And one such operation is a marketing outfit called Blacktop Creative, which came up with and executed the ludicrous and obnoxious idea of planting 2,000 red, white and blue signs on public property and in people’s yards — without bothering to get homeowners’ permission — to promote a big fund-raiser for Children’s Mercy Hospital.

I’m sure you’ve seen these signs. They popped up Friday morning all over town, especially on major thoroughfares like Ward Parkway and State Line Road. They were — or are — around fountains, along boulevard easements, as well as in people’s yards.

I hate to give the event any mention at all, except I must in order to put this offensive, intrusive marketing program in context.

It’s some sort of celebrity event in June called Big Slick ’16, which features home-grown comedians Paul Rudd, Jason Sudeikis and Rob Riggle. (For the record, I’ve never seen any of the three and now have less interest than ever in seeing them.)

P1060217

I took this photo this morning on Ward Parkway, adjacent to Meyere Circle.

Let me reiterate what galls me about this yard-sign campaign: The creators apparently gave little or no thought to asking people if it was OK to put signs on their property. That’s pretty damn basic! Some might say it’s not a big deal, that homeowners could just pluck the signs out of the yard and throw them away, except that no one has the right to do that without permission of the owners. It’s an intrusion, a scourge on the landscape, and it is wrong.

Not only that, but putting promotional signs on public property is illegal. The biggest violator of that city ordinance is the political group Freedom Inc., which plasters its signs all over public property, primarily on the East Side, at every major election. The sign ordinance is never prosecuted, of course — it would be nearly impossible to do so — but spreading those signs all over the place is offensive and it creates a big mess that takes months to go away.

…Anyone who has extensive experience in political activism — Pat O’Neill and Steve Glorioso and even me to a lesser extent– will tell you that yard signs are a sensitive business. Guys like O’Neill, Glorioso and the late Pat Gray have put hundreds of hours of work into getting permission from Kansas City residents to place yard signs promoting their candidates and issues.

When I first saw those Big Slick signs, I wondered, mistakenly as it turned out, if they were O’Neill’s handiwork. His firm does a lot of general public relations and marketing, in addition to political marketing. My speculation was prompted in part by the fact that one of those signs turned up on a Ward Parkway corner that is one door removed from my house. A few weeks ago, I had asked my neighbor if she would allow O’Neill to put up a yard sign urging voters to renew the city earnings tax, and she agreed. It was good exposure for the campaign. But when I saw that Big Slick sign in her yard Saturday, I jumped to the conclusion that O’Neill was behind the marketing program and had taken the liberty of authorizing placement of a sign in my neighbor’s yard without checking.

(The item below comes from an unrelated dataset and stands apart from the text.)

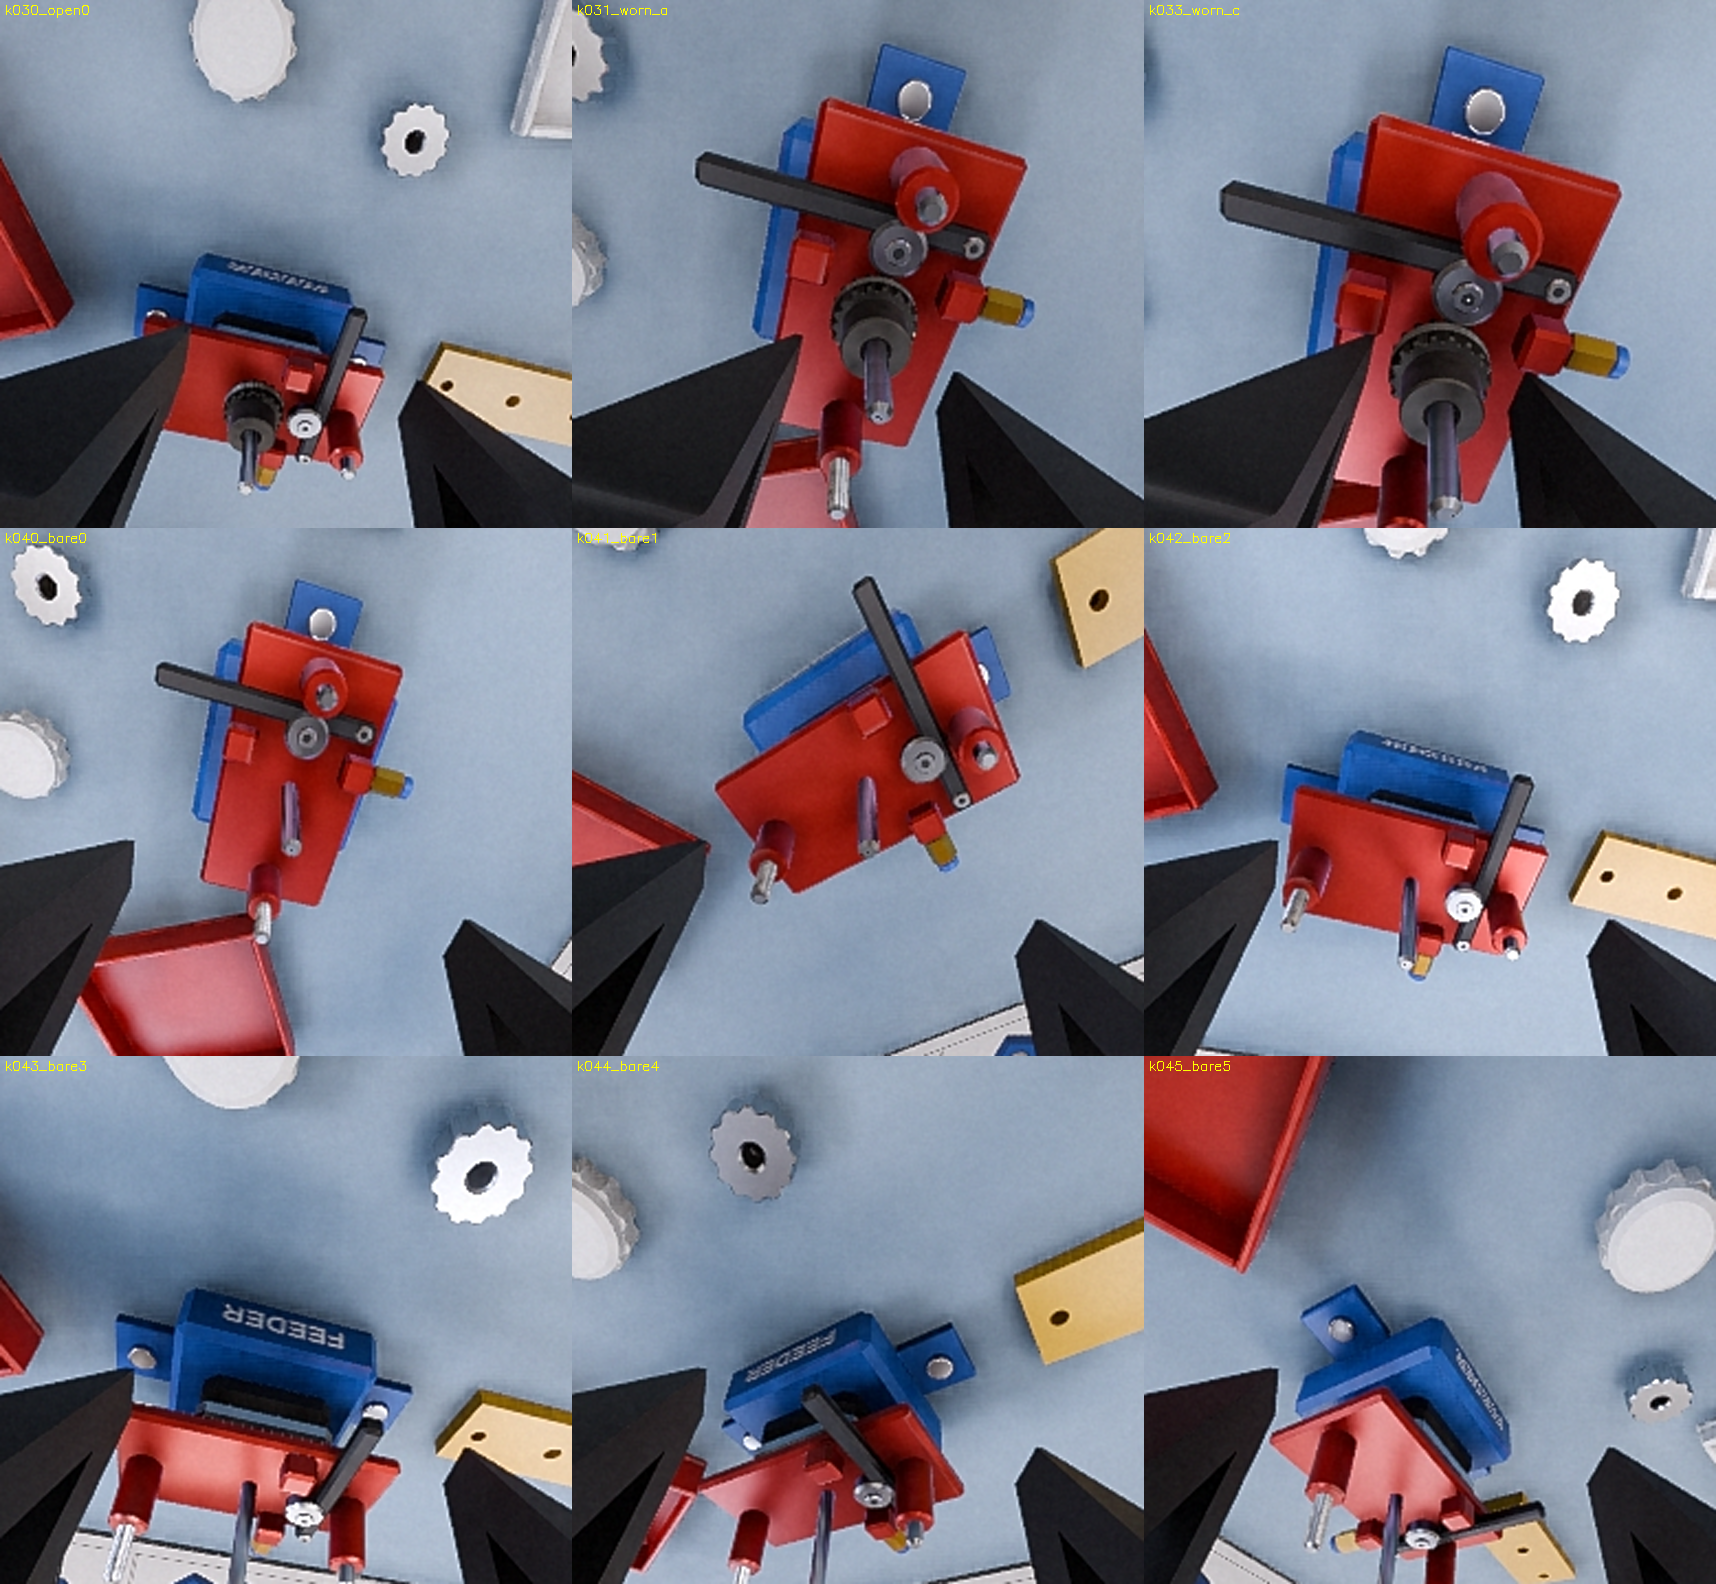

Last night I sent Pat an email asking if he was the offender. He wrote back, saying: “No, I would not do something like that. I was upset at them, too… Spent yesterday pulling those signs from in front of fountains.”

I can attest that he or he and some of his associates spent time pulling up signs because Saturday evening I saw a woman removing signs from the Meyer Circle Fountain island and placing them in the trunk of her car. O’Neill moved quickly to try to minimize the problem because he knew other people would be wondering the same thing I did and that the signage could indirectly reflect poorly on him and other campaign consultants.

I can tell you this, too: O’Neill’s people will be the only ones out there collecting those signs, as they do immediately after political campaigns are over; Blacktop Creative will just let them lie and litter. Hell, Blacktop’s people don’t even remember where they put most of those signs up in the middle of the night. 

…A little more about Blacktop Creative.

In a fawning story Saturday about the Big Slick marketing program, writer Sarah Gish said the signs were the work of “Kansas City branding firm Blacktop Creative.”

Blacktop was founded in 2001 and bought by Barkley Inc., the former Barkley Evergreen & Partners, in 2010. Both firms have offices in the old TWA building on Main Street, in the Crossroads area.

I said up top they were too cute for their own good. Actually, they’re a bunch of smart asses. Their linked-in page says: “We…ride scooters. We play our music too loudly. And shoot each other with Nerf guns. But that’s because we like each other too much not to have a little fun at our own expense.”

Ho, ho, ho. Those crazy geniuses at Blacktop. They’ll do just about anything to have a good time at work, won’t they?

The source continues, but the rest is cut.